1971: o último ano das armações da sardinha em Sesimbra

(Fotografia de Artur Pastor)
     As armações de pesca da sardinha tiveram a sua origem nos acedares, inventados no século 15, em Sesimbra. Na sua forma mais sofisticada — as armações à valenciana, com duas câmaras, bucho e copo — só apareceram no século 19, sendo referidas pela primeira vez numa escritura de 1866. Impulsionadas pelo sistema capitalista, estas armações espalharam-se rapidamente pela costa da Arrábida, chegando às duas dezenas, localizadas entre o Portinho e o Cabo Espichel — mas outras ainda se instalariam mais a sul, na Costa da Galé.

     Este sistema de pesca foi altamente produtivo durante alguns anos. A sardinha era tão abundante nesta costa que, em certos anos, os cardumes formavam manchas gigantescas ao lume de água; o jornal setubalense "O Distrito", publicou em 1890 a seguinte notícia:

     "No domingo, um negro de sardinha aproximou-se das armações da Serra, e, antes de entrar no copo as companhas apanharam às canastras peixe para encher seis barcas".

     Ou seja: a concentração de sardinha era tão densa que, antes mesmo de entrar na armação, foi possível encher seis barcas, apenas com recurso a canastras. A expressão "negro de sardinha" decorre possivelmente da mancha escura que os cardumes provocavam.

     Mas durou poucas décadas este "eldorado": em 1932 as armações estavam reduzidas a apenas 15, das quais apenas 5 se mantinham no mar todo o ano. Os proprietários, numa representação ao Governo, queixavam-se da "escassez que há longos meses se vem sentindo". No ano seguinte, foi a Associação da classe dos operários marítimos que pediu ao Governo que, durante os meses de Agosto a Dezembro, os encargos com o pessoal fossem suportados pelo Comissariado do Desemprego, para obstar a que os armadores parassem as armações durante este período. Em 1934 foram os proprietários das armações a dirigir um apelo semelhante: que o Governo suportasse uma parte dos encargos com o pessoal.

     Porém, com a diminuição das pescarias, o destino das armações estava traçado: o seu número foi diminuindo, assim como o número de meses em que cada uma estava no mar. Em alternativa, foi aumentando em Sesimbra o número de traineiras, um sistema de pesca que, ao contrário do que acontecia em Setúbal, nunca fora importante na pequena vila piscatória. Este é um padrão de comportamento que se irá repetir e Sesimbra ao longo do século 20: escasseia o peixe nos mares tradicionais, e procuram-se novos pesqueiros, mais longe. Motorizadas, as barcas demandaram novos "mares" na costa próxima, depois nos bancos do Atlântico (Gorringe, Ampère, Seine...), e depois ainda na costa africana — uma aventura que terminaria abruptamente na viragem do século.

     Em 1950 existiam apenas 9 armações e apenas uma — a Varanda — se mantinha armada todo o ano. A média de tempo no mar era de 7 meses.

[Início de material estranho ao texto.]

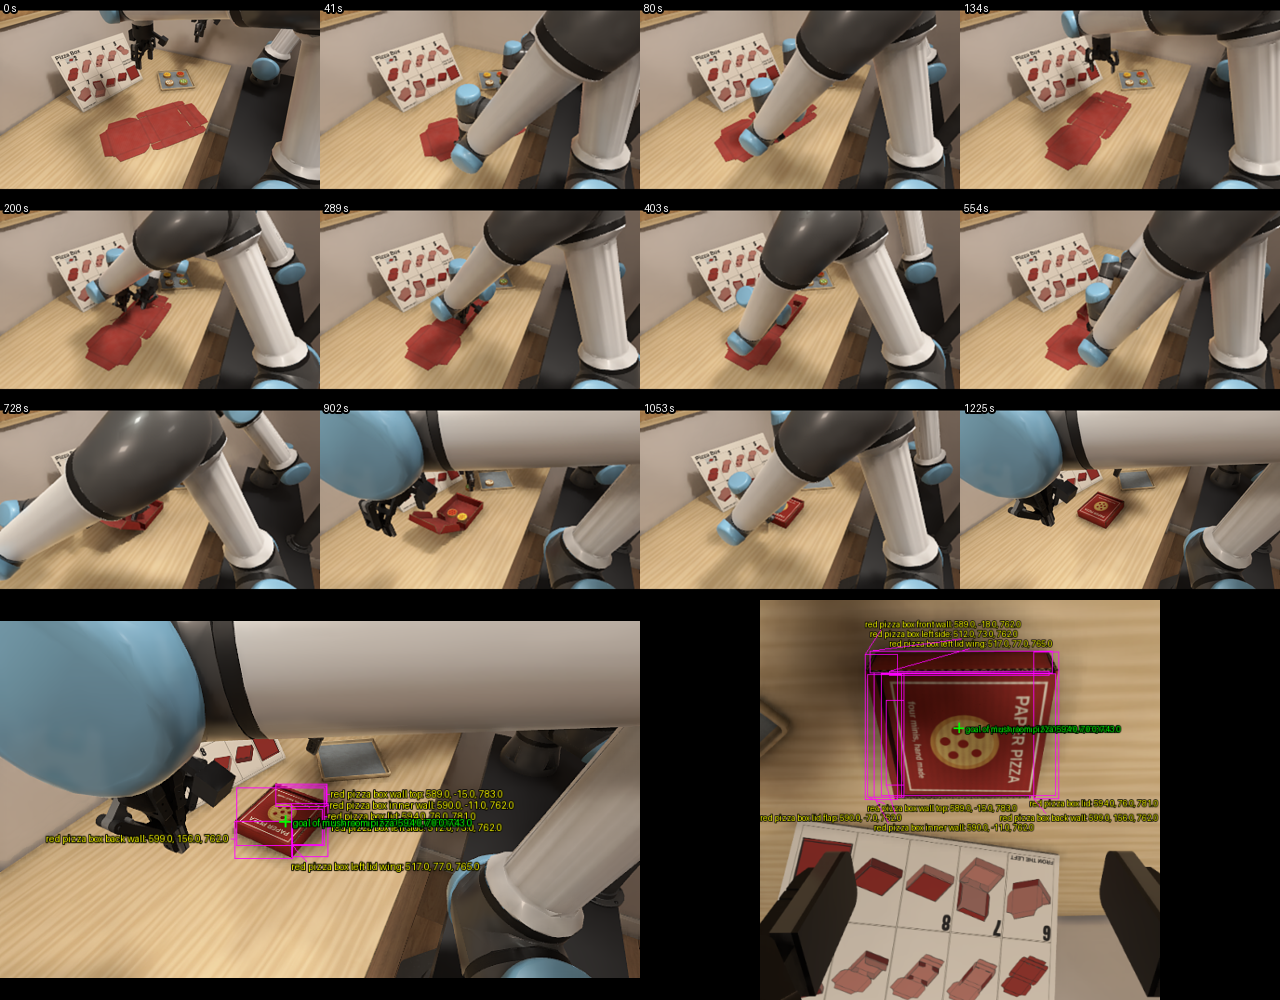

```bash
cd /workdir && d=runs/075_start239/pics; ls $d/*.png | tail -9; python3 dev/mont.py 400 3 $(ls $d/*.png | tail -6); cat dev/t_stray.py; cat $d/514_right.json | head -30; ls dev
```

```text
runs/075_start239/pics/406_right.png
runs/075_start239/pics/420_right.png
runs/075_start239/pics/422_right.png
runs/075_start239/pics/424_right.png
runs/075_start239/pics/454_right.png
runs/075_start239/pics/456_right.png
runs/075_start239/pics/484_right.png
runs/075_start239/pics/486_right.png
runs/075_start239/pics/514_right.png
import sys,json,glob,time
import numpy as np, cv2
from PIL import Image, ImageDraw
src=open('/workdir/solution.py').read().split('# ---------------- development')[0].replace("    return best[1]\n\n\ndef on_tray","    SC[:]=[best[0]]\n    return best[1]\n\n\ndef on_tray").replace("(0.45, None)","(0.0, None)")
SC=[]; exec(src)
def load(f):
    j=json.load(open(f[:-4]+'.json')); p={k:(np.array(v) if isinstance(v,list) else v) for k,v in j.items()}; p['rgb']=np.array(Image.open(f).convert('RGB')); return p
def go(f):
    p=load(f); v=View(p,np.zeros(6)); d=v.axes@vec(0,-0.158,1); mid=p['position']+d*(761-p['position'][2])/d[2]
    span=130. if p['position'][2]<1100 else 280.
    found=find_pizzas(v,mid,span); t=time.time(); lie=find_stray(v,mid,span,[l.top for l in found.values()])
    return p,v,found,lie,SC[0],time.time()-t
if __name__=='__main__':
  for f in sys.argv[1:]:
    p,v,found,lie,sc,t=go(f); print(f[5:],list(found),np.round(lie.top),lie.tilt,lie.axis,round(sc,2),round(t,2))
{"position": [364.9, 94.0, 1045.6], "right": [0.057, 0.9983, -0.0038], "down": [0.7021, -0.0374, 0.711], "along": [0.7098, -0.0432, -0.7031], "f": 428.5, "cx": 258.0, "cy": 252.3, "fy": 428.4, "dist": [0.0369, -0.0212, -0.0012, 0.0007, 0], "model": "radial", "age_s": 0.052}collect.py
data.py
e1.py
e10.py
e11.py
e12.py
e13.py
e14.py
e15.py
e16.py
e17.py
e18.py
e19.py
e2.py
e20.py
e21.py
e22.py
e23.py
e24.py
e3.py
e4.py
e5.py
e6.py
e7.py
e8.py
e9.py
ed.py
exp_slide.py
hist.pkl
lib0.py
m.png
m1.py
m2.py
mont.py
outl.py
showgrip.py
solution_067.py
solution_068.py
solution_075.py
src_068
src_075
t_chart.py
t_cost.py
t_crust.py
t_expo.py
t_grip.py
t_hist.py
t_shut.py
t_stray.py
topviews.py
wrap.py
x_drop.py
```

     Em 1960 continuavam no mar 9 armações, mas a média do período de pesca não chegava aos 5 meses. Uma curiosidade: em 1968 foi capturado um baleote com 700 kg, também na Varanda.

     Em 1969 o número de armações estava reduzido a 4, e cada uma apenas 4 meses no mar. Eram as seguintes: Risco, Varanda, Cozinhadouro e Greta. Ao longo de um século, tinham sido estas as mais produtivas armações, juntamente com a Agulha (que pescou até 1951) e a Cova, cuja actividade se prolongou até 1966, ano em que as instalações de terra foram ocupadas pela ampliação do Hotel do Mar.

     Nos derradeiros anos de existência, devido à sua baixa produtividade, já atraíam poucos pescadores de Sesimbra, pelo que era numeroso o contingente de algarvios que faziam parte das companhas, matando saudades da sua terra com xerém e cantorias como esta:

               Já não sou Maria Rosa
               Já não sou Rosa Maria
               Bom sapato e boa meia
               Faz a perna luzidia

               Faz a perna luzidia
               Bonita, bela e airosa
               Já não sou Rosa Maria
               Já não sou Maria Rosa

     Vários escritos publicados sobre este sistema de pesca em Sesimbra — e até mesmo o Museu Marítimo — referem que as armações teriam desaparecido na década de 1960, mas não foi bem assim, pois ainda se mantiveram até 1971: e foi este o seu derradeiro ano na Piscosa, matriculando-se 80 pescadores e 20 embarcações, nas duas últimas armações.